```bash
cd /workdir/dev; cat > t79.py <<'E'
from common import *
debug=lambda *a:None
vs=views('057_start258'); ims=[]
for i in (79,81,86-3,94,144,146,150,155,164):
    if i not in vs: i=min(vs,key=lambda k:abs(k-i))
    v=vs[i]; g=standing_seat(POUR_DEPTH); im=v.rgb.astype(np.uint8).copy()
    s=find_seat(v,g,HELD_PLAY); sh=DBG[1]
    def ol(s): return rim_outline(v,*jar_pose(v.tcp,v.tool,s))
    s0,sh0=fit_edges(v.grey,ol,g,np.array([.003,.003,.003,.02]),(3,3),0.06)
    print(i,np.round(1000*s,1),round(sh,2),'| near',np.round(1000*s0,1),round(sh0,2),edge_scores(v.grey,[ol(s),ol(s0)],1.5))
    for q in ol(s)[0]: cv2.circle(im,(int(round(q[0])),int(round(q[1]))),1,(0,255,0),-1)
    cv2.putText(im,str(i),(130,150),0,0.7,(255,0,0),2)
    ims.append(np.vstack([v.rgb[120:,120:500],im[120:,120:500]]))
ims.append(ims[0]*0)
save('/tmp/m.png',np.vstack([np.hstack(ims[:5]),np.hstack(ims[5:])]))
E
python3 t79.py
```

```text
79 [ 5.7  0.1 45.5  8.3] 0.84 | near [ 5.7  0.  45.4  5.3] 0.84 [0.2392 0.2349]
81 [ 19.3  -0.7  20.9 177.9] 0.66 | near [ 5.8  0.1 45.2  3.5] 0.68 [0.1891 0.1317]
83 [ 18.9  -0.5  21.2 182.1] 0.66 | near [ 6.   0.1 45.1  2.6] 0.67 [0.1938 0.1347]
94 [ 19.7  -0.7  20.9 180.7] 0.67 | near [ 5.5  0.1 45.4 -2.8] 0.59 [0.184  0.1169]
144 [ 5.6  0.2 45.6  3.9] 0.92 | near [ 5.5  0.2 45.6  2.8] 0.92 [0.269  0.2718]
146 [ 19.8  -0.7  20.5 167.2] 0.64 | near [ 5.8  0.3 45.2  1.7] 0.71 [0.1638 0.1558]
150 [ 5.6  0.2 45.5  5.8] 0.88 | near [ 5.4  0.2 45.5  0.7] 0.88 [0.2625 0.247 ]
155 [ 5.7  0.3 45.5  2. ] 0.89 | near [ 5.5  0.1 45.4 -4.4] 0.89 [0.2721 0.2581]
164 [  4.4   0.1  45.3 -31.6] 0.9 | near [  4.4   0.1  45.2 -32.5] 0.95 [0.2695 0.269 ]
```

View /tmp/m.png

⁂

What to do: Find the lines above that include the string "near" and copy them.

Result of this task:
    print(i,np.round(1000*s,1),round(sh,2),'| near',np.round(1000*s0,1),round(sh0,2),edge_scores(v.grey,[ol(s),ol(s0)],1.5))
79 [ 5.7  0.1 45.5  8.3] 0.84 | near [ 5.7  0.  45.4  5.3] 0.84 [0.2392 0.2349]
81 [ 19.3  -0.7  20.9 177.9] 0.66 | near [ 5.8  0.1 45.2  3.5] 0.68 [0.1891 0.1317]
83 [ 18.9  -0.5  21.2 182.1] 0.66 | near [ 6.   0.1 45.1  2.6] 0.67 [0.1938 0.1347]
94 [ 19.7  -0.7  20.9 180.7] 0.67 | near [ 5.5  0.1 45.4 -2.8] 0.59 [0.184  0.1169]
144 [ 5.6  0.2 45.6  3.9] 0.92 | near [ 5.5  0.2 45.6  2.8] 0.92 [0.269  0.2718]
146 [ 19.8  -0.7  20.5 167.2] 0.64 | near [ 5.8  0.3 45.2  1.7] 0.71 [0.1638 0.1558]
150 [ 5.6  0.2 45.5  5.8] 0.88 | near [ 5.4  0.2 45.5  0.7] 0.88 [0.2625 0.247 ]
155 [ 5.7  0.3 45.5  2. ] 0.89 | near [ 5.5  0.1 45.4 -4.4] 0.89 [0.2721 0.2581]
164 [  4.4   0.1  45.3 -31.6] 0.9 | near [  4.4   0.1  45.2 -32.5] 0.95 [0.2695 0.269 ]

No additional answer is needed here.